Recommendations for treatment are based on degree of evidence of analgesic efficacy, safety, ease of use and cost-effectiveness (5). Analgesic agents recommended for first-line treatments for Neuropathic pain are certain antidepressants (tricyclics) and anticonvulsants (gabapentin and pregabalin) (2,6). Second-line treatments recommended are serotonin noradrenaline reuptake inhibitors and topical lidocaine (2,6). Opioid analgesics are not recommended as part of a treatment regimen due to lesser evidence of efficacy (2, 3). However, our retrospective chart review supports mexiletine as an adjuvant with improved analgesic response profile on various neuropathic pain syndromes for prolonged analgesia in patients with various types neuralgia. However, further work is needed to evaluate the relative acceptance of mexiletine against other treatments of neuropathic pain and estimate predictors of mexiletine acceptance and evaluate prospectively if other drugs are better accepted than mexiletine (4).

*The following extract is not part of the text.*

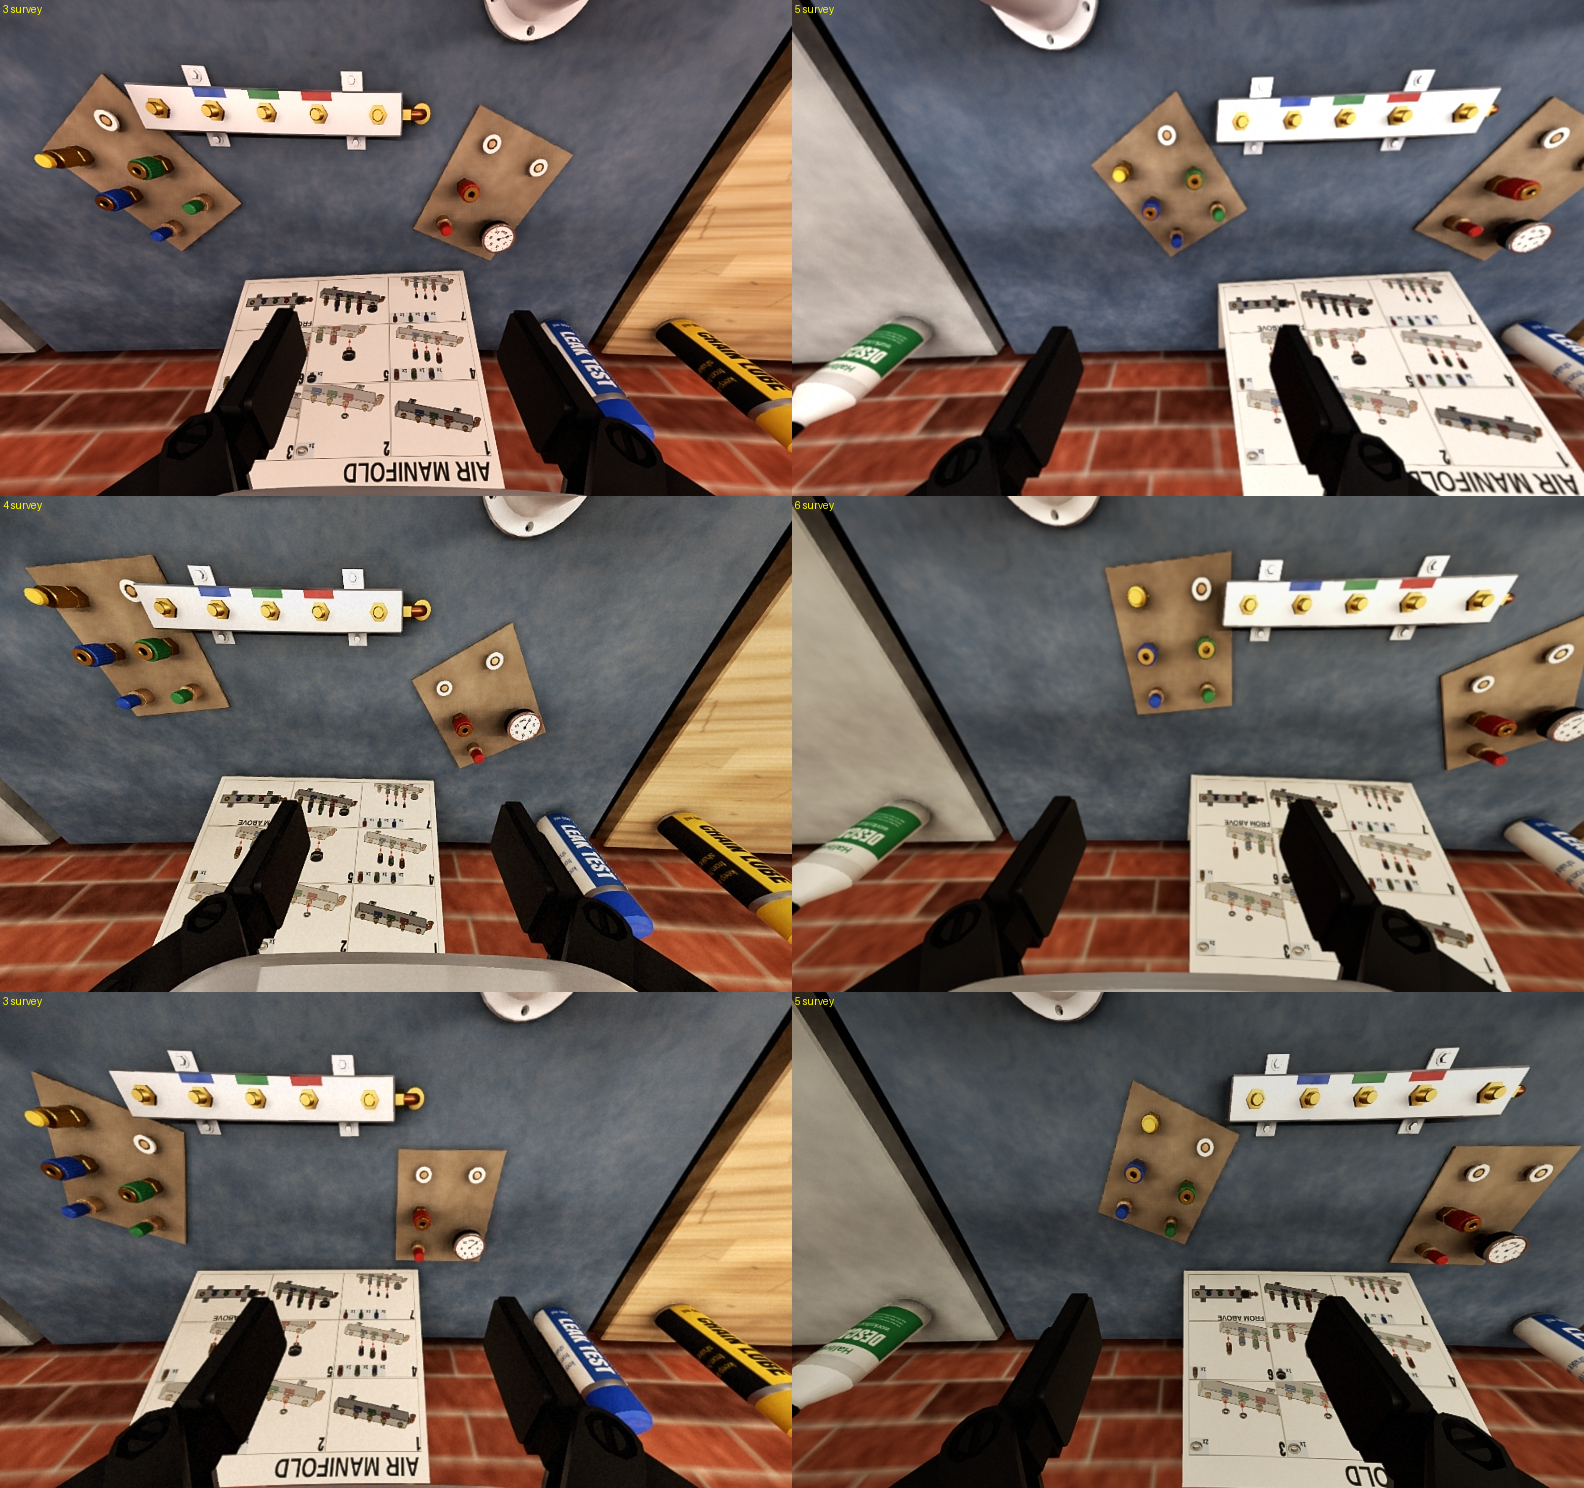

Our retrospective chart review supports mexiletine as an adjuvant therapy to treat neuropathic pain with improved patient reported pain scores, pain disability index, PHQ-9 scores, and lower daily MME use. Further work is needed including a larger prospective study to evaluate mexiletine therapy against a control population and to evaluate prospectively if other drugs are better accepted than mexiletine (4,5,6).